Anytime solvers for variational inequalities: The (recursive) safe monotone flows

This paper synthesizes anytime algorithms, in the form of continuous-time dynamical systems, to solve monotone variational inequalities. We introduce three algorithms that solve this problem: the projected monotone flow, the safe monotone flow, and the recursive safe monotone flow. The first two systems admit dual interpretations: either as projected dynamical systems or as dynamical systems controlled with a feedback controller specified by a quadratic program derived using techniques from safety-critical control. The third flow bypasses the need to solve quadratic programs along the trajectories by incorporating a dynamics whose equilibria precisely correspond to such solutions, and interconnecting the dynamical systems on different time scales. We perform a thorough analysis of the dynamical properties of all three systems. For the safe monotone flow, we show that equilibria correspond exactly with critical points of the original problem, and the constraint set is forward invariant and asymptotically stable. The additional assumption of convexity and monotonicity allows us to derive global stability guarantees, as well as establish the system is contracting when the constraint set is polyhedral.
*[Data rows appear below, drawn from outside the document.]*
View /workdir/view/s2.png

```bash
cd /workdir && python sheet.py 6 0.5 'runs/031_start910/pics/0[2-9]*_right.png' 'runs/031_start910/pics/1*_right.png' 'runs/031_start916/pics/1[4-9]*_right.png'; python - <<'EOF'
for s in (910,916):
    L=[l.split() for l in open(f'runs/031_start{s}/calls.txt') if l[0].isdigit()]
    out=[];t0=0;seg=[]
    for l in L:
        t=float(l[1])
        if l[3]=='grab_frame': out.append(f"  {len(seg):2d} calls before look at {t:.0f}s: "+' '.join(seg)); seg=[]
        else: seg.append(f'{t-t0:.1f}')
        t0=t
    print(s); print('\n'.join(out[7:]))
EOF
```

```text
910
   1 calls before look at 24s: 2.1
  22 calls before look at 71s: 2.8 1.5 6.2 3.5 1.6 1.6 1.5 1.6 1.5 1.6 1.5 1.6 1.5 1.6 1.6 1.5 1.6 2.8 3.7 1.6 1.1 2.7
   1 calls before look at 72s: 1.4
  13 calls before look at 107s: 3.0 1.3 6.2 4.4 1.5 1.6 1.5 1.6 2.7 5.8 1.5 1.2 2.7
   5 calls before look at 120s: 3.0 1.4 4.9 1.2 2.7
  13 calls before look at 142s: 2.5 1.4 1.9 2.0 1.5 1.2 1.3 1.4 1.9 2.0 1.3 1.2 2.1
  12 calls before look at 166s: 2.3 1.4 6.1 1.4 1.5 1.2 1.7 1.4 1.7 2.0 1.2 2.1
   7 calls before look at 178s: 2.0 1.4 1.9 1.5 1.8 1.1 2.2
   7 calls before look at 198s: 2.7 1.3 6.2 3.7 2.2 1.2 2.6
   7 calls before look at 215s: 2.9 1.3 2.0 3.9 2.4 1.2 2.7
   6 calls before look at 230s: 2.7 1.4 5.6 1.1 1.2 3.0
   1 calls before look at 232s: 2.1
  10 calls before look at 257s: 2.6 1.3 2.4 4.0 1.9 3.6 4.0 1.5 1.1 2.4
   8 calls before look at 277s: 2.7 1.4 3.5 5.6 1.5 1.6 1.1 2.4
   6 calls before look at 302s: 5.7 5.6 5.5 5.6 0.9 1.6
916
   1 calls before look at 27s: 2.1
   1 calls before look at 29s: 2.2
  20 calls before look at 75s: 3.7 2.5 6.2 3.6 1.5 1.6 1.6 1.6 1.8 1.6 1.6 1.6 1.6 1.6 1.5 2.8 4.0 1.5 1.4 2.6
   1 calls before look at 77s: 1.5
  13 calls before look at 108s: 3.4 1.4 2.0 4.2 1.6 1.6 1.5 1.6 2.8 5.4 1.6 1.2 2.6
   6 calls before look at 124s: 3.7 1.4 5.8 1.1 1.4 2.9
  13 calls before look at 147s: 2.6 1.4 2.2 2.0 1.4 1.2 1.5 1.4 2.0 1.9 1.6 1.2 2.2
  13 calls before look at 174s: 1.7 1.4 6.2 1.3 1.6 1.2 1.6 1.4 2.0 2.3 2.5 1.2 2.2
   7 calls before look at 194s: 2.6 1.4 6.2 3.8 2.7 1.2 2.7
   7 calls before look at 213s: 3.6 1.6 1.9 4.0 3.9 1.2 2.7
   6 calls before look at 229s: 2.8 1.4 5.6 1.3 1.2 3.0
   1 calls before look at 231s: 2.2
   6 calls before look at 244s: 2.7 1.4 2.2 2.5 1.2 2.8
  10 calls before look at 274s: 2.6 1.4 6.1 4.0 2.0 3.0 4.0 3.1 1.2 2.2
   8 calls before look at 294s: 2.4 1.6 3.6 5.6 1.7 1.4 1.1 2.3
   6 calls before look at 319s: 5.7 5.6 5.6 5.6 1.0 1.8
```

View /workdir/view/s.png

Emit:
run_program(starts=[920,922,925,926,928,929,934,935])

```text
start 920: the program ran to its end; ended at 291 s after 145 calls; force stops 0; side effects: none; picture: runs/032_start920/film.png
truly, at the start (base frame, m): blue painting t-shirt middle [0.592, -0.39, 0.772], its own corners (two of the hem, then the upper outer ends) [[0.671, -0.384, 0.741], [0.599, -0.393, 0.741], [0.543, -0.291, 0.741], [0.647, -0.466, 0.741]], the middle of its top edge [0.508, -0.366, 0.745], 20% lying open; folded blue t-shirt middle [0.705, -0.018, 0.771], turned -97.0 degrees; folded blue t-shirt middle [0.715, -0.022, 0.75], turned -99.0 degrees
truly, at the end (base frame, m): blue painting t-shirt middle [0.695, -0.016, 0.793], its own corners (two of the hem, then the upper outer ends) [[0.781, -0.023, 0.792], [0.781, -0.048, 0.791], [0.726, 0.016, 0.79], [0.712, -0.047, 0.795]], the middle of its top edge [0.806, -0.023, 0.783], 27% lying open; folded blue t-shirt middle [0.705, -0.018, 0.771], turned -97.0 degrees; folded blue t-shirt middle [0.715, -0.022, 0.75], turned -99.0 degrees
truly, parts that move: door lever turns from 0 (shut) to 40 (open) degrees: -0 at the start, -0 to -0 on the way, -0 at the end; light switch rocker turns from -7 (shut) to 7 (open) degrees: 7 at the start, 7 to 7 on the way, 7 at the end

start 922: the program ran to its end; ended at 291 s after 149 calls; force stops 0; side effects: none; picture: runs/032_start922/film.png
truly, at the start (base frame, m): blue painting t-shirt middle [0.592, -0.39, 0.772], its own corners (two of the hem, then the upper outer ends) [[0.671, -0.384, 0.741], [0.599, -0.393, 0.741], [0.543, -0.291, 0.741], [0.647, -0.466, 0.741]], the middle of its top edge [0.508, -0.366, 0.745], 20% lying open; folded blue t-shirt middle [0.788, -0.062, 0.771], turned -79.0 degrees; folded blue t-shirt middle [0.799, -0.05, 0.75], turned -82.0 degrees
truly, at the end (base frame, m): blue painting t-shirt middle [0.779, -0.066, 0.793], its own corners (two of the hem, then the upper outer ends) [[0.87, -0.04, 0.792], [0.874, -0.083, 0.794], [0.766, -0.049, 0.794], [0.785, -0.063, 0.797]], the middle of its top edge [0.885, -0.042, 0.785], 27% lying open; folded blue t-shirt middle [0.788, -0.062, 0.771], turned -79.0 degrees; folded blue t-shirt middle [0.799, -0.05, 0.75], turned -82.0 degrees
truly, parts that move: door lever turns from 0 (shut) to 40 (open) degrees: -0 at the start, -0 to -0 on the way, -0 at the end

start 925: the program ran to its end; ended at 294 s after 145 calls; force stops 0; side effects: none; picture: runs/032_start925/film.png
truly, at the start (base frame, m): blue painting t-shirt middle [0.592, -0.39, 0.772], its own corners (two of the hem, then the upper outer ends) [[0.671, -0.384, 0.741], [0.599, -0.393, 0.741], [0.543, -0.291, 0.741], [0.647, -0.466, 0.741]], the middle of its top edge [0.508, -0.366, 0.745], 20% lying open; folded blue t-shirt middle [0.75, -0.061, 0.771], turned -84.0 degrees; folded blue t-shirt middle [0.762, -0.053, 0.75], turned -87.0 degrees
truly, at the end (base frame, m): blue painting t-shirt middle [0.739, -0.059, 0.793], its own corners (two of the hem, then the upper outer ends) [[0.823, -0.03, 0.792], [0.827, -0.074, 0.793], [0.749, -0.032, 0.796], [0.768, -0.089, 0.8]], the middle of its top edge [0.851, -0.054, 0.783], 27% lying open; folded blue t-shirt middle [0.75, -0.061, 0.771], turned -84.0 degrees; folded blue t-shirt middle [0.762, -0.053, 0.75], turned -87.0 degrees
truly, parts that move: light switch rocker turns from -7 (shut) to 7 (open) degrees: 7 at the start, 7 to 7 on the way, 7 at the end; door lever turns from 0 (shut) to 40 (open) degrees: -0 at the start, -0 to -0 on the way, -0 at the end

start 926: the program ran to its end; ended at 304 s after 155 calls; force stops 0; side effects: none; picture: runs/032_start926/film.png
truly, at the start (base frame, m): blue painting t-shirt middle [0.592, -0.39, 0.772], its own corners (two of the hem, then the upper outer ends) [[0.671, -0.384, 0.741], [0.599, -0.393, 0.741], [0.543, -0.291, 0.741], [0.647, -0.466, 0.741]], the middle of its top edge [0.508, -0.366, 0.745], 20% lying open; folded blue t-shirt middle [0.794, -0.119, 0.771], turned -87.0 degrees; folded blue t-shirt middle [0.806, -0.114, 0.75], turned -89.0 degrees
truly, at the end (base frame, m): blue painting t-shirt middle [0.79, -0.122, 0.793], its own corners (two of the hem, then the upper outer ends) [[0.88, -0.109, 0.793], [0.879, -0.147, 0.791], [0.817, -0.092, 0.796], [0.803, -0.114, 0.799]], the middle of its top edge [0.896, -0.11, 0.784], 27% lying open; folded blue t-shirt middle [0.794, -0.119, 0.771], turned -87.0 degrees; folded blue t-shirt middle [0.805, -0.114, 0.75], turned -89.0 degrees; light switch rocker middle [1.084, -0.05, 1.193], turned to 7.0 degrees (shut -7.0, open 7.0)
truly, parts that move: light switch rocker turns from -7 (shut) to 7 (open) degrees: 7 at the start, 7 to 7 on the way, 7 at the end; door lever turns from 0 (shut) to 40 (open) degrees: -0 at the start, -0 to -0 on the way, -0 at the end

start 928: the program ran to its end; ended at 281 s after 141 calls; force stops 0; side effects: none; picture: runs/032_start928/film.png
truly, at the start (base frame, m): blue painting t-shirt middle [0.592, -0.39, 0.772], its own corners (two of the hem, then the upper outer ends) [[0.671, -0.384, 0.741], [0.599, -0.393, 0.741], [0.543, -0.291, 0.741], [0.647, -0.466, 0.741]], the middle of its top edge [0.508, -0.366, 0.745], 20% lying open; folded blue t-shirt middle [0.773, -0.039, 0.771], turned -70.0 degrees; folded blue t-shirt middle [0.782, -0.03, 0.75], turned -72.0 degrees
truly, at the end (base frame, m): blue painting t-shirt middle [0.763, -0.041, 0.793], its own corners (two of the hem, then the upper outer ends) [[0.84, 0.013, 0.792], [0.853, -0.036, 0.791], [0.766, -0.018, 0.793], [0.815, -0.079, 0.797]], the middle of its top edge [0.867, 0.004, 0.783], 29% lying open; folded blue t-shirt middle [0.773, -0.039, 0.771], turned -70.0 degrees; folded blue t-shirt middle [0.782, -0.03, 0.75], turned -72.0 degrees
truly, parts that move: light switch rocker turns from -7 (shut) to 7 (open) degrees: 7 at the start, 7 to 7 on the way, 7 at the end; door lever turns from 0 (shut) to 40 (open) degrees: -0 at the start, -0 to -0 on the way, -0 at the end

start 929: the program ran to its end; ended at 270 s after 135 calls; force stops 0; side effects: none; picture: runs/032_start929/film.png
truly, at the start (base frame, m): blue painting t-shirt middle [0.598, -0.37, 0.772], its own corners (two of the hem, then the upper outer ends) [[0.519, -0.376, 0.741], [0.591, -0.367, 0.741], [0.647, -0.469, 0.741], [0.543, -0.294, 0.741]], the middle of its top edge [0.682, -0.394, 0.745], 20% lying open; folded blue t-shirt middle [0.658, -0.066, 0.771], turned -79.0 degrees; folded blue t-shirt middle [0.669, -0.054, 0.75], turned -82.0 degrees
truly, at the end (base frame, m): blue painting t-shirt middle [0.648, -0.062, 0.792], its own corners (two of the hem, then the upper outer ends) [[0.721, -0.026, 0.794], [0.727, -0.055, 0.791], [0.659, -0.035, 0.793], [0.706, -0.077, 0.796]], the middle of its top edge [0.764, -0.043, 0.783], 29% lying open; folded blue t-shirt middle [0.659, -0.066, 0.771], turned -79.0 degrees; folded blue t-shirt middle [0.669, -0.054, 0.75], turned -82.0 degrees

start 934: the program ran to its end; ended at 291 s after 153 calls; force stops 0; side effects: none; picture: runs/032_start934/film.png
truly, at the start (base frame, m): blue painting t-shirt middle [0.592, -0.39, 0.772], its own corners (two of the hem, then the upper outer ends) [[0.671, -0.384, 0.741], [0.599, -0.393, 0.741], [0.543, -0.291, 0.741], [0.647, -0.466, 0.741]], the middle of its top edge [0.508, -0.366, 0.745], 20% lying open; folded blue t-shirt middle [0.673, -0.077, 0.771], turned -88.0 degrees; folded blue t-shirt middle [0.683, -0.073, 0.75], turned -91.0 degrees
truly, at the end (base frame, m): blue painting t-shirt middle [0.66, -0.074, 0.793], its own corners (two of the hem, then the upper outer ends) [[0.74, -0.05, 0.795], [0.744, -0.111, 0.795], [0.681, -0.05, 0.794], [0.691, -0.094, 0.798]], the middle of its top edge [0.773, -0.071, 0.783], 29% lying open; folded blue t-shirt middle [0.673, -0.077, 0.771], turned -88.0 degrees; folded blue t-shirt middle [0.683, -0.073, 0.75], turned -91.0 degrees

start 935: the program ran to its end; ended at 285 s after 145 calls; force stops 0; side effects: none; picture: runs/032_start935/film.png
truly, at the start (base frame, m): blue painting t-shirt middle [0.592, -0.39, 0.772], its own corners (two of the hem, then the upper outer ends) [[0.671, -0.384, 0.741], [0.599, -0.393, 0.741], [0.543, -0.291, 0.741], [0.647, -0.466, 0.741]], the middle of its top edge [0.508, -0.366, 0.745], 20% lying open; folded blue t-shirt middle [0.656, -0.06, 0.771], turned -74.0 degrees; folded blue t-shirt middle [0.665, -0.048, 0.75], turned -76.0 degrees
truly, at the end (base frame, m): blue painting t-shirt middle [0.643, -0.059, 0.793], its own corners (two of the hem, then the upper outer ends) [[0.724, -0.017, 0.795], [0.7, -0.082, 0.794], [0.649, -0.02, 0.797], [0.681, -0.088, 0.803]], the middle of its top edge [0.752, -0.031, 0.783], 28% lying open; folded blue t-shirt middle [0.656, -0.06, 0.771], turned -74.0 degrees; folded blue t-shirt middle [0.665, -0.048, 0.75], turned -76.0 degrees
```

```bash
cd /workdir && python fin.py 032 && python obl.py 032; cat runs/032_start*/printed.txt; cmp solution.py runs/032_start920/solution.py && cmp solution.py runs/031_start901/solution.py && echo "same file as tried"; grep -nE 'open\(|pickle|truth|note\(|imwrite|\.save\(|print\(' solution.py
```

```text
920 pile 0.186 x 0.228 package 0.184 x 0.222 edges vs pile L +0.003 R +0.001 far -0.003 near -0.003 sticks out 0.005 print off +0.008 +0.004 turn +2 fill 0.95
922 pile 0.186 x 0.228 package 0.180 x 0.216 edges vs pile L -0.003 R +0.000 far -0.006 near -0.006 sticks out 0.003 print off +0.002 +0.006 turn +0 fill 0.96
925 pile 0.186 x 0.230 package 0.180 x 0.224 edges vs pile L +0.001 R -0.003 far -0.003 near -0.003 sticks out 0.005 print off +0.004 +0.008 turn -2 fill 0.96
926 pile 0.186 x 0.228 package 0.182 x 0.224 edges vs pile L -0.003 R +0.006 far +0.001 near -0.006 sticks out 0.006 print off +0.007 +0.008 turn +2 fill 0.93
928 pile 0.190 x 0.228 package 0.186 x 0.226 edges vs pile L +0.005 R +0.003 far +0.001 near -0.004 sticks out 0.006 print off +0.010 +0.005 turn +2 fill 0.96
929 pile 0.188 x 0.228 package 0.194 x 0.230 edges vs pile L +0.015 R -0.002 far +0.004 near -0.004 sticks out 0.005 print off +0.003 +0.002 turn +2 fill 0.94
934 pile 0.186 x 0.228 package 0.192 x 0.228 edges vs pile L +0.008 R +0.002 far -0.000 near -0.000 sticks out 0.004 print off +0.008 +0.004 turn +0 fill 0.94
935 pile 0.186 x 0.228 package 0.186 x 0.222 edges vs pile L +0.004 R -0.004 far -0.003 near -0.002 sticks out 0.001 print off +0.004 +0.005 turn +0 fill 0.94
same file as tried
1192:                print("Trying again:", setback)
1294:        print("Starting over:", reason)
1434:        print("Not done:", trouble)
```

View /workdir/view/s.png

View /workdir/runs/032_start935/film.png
For the recursive safe monotone flow, we use tools from singular perturbation theory for contracting systems to show KKT points are locally exponentially stable and globally attracting, and obtain practical safety guarantees. We illustrate the performance of the flows on a two-player game example and also demonstrate the versatility for interconnection and regulation of dynamical processes of the safe monotone flow in an example of a receding horizon linear quadratic dynamic game.